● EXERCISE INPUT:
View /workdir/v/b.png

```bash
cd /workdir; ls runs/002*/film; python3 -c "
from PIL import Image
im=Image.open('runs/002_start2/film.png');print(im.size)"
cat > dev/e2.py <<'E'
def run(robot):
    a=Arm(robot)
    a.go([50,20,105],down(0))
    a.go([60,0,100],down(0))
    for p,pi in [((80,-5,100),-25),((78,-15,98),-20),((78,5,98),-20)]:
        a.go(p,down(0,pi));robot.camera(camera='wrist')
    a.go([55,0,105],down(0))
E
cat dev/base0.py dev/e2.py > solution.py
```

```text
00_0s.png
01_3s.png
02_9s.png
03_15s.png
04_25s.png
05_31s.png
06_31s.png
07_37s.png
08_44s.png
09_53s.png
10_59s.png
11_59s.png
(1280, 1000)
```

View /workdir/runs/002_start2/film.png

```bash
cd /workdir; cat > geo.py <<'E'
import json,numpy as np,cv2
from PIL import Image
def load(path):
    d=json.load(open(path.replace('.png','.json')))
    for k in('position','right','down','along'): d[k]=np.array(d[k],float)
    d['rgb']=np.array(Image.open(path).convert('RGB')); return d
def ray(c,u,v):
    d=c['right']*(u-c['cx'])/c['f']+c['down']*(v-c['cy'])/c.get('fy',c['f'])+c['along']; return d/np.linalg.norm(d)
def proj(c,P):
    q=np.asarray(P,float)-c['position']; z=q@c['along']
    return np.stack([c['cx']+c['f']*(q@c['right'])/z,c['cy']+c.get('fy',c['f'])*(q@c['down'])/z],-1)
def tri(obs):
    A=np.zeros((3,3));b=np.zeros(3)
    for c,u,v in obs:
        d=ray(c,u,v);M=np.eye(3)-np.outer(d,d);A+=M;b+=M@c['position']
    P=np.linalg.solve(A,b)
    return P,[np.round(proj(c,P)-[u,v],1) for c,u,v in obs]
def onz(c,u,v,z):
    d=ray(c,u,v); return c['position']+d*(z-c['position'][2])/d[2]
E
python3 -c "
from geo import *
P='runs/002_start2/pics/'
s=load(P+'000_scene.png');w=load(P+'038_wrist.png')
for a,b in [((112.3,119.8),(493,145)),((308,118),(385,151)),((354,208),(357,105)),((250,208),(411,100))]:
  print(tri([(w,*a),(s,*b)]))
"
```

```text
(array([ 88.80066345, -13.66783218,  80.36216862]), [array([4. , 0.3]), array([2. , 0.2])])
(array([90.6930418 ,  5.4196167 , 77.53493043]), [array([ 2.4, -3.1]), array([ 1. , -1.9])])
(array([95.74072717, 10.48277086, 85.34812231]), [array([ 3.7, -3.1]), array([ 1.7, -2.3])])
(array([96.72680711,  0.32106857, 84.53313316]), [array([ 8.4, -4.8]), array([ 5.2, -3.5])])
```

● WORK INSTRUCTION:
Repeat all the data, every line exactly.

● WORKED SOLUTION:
View /workdir/v/b.png

```bash
cd /workdir; ls runs/002*/film; python3 -c "
from PIL import Image
im=Image.open('runs/002_start2/film.png');print(im.size)"
cat > dev/e2.py <<'E'
def run(robot):
    a=Arm(robot)
    a.go([50,20,105],down(0))
    a.go([60,0,100],down(0))
    for p,pi in [((80,-5,100),-25),((78,-15,98),-20),((78,5,98),-20)]:
        a.go(p,down(0,pi));robot.camera(camera='wrist')
    a.go([55,0,105],down(0))
E
cat dev/base0.py dev/e2.py > solution.py
```

```text
00_0s.png
01_3s.png
02_9s.png
03_15s.png
04_25s.png
05_31s.png
06_31s.png
07_37s.png
08_44s.png
09_53s.png
10_59s.png
11_59s.png
(1280, 1000)
```

View /workdir/runs/002_start2/film.png

```bash
cd /workdir; cat > geo.py <<'E'
import json,numpy as np,cv2
from PIL import Image
def load(path):
    d=json.load(open(path.replace('.png','.json')))
    for k in('position','right','down','along'): d[k]=np.array(d[k],float)
    d['rgb']=np.array(Image.open(path).convert('RGB')); return d
def ray(c,u,v):
    d=c['right']*(u-c['cx'])/c['f']+c['down']*(v-c['cy'])/c.get('fy',c['f'])+c['along']; return d/np.linalg.norm(d)
def proj(c,P):
    q=np.asarray(P,float)-c['position']; z=q@c['along']
    return np.stack([c['cx']+c['f']*(q@c['right'])/z,c['cy']+c.get('fy',c['f'])*(q@c['down'])/z],-1)
def tri(obs):
    A=np.zeros((3,3));b=np.zeros(3)
    for c,u,v in obs:
        d=ray(c,u,v);M=np.eye(3)-np.outer(d,d);A+=M;b+=M@c['position']
    P=np.linalg.solve(A,b)
    return P,[np.round(proj(c,P)-[u,v],1) for c,u,v in obs]
def onz(c,u,v,z):
    d=ray(c,u,v); return c['position']+d*(z-c['position'][2])/d[2]
E
python3 -c "
from geo import *
P='runs/002_start2/pics/'
s=load(P+'000_scene.png');w=load(P+'038_wrist.png')
for a,b in [((112.3,119.8),(493,145)),((308,118),(385,151)),((354,208),(357,105)),((250,208),(411,100))]:
  print(tri([(w,*a),(s,*b)]))
"
```

```text
(array([ 88.80066345, -13.66783218,  80.36216862]), [array([4. , 0.3]), array([2. , 0.2])])
(array([90.6930418 ,  5.4196167 , 77.53493043]), [array([ 2.4, -3.1]), array([ 1. , -1.9])])
(array([95.74072717, 10.48277086, 85.34812231]), [array([ 3.7, -3.1]), array([ 1.7, -2.3])])
(array([96.72680711,  0.32106857, 84.53313316]), [array([ 8.4, -4.8]), array([ 5.2, -3.5])])
```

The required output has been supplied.